Coming home had become painfully quiet.
It was okay to coast through the summer without a dog, but I knew well enough that for the chronically-ill child school had particular added element of suffering and the only antidote would be a puppy.
People can’t see kidney disease and although they’ve been informed and in that moment express sympathy and care, it can sometimes be short-lived. I can understand this in children whose experiences are limited and memories short, but I have higher expectations for teachers. One teacher who worked closely with our son told me that she thought he should put his laptop away, disdainful of his passion for videogames, and get out to “play soccer” with the other boys. I was dumbfounded and didn’t even reply.
It’s so important for educators to understand that children, who live in bodies that are exhausted and/ or in pain, withdraw into videogames because they are so distracting. When kids have chronic diseases, a videogame character becomes a welcome alternate self: as a player the child can run, leap, drop from a height and triumph over enemies. This is an imaginative world that replaces a limited, oftentimes pain-infused, physical reality completely out of their control.
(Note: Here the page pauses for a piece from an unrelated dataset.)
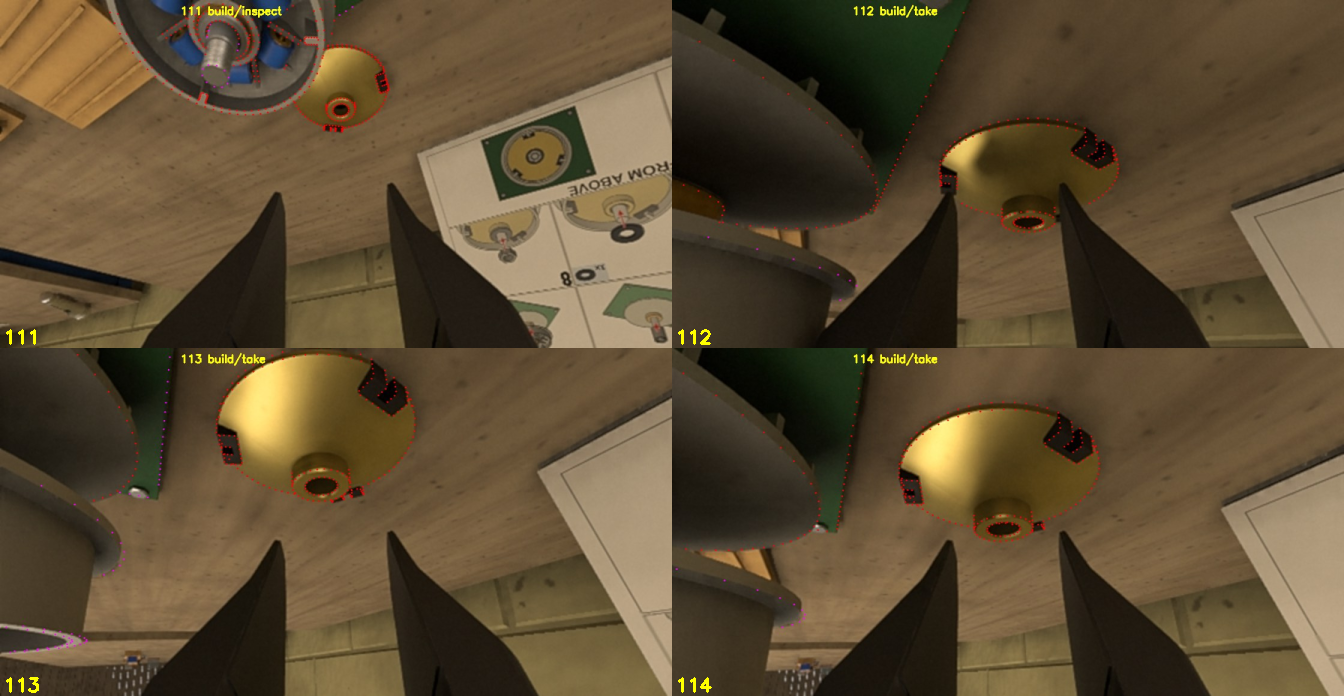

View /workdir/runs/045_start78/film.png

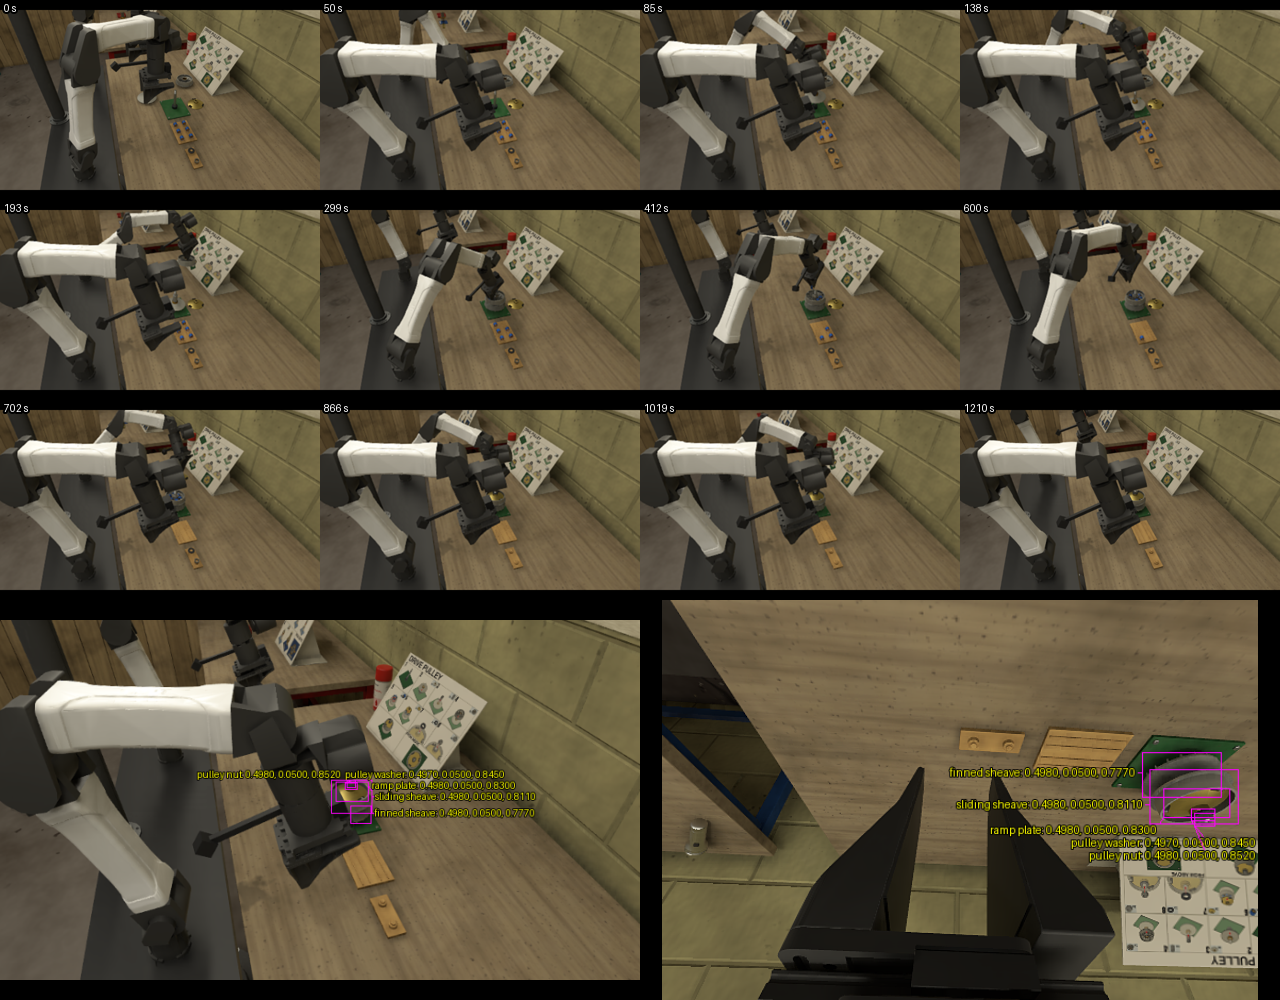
The teacher gave the “soccer advice” in grade 8 when Angus was finding it harder and harder to walk and numerous specialists were examining his legs. In grade 9 as his walking became more painful, another teacher got close up to his face, when he withdrew from PE class saying he couldn’t handle it, and she told him “you’re not trying.” Teachers need to know that the kid with a chronic disease, with an added medical problem in his legs, is trying so much harder than all the comfortable, pain-free kids playing soccer and getting kudos from teachers. Just because you can’t see it, doesn’t mean it isn’t real.
Later when Angus told me the story of the teacher saying he wasn’t trying, he started to cry. He’s a kid that almost never sheds a tear or complains about his pain. So to see this teacher bring him so much hurt, was an unforgettable experience and this is why I write about it.
As Angus was going through an adolescent growth spurt, he was even more exhausted as was to be expected with kidney disease, but the doctors discovered that his bones were growing and his leg tendons were not. Endless specialist appointments confirmed that the only remedy would be surgery to lengthen each tendon and hope that after he would be able to walk without pain and a hobbled gait.
With two surgeries on the horizon, we planned to transform our home into a place where imagination and affection were the rule, not unjust criticism. The leader in the realm of imagination and affection is none other than a puppy.
Puppies are bumbling, clumsy symbols of spirited life force. They are as close to birth as chronically-ill kids are to death. They are full of rule-breaking, playful, joyful, affectionate behavior that are constant reminders to the frail child that life is essentially funny, imaginative and unpredictable.
Our puppy “Dutch” growls at her reflection in the mirror; she pounces on inanimate objects; she cries to be picked up and held. She snuggles into the crook of our sons’ arms for a safe place to sleep. Her affection already knows no bounds and her expectation that we will drop to our knees and play tug of war with a toy is a good lesson in family assertiveness: home is the place where people meet you on your level and are delighted at your every effort because they never forget what it’s like to be little and needy like a puppy or suffering like a teenager with some unseen, but nonetheless, painfully difficult issue.
Maybe a kid with chronic illness should be allowed to bring a puppy to school like a visually impaired person can have a guide dog. The guide dog is a perpetual reminder to the privileged ones who can see, just how hard it must be to get through the day without vision.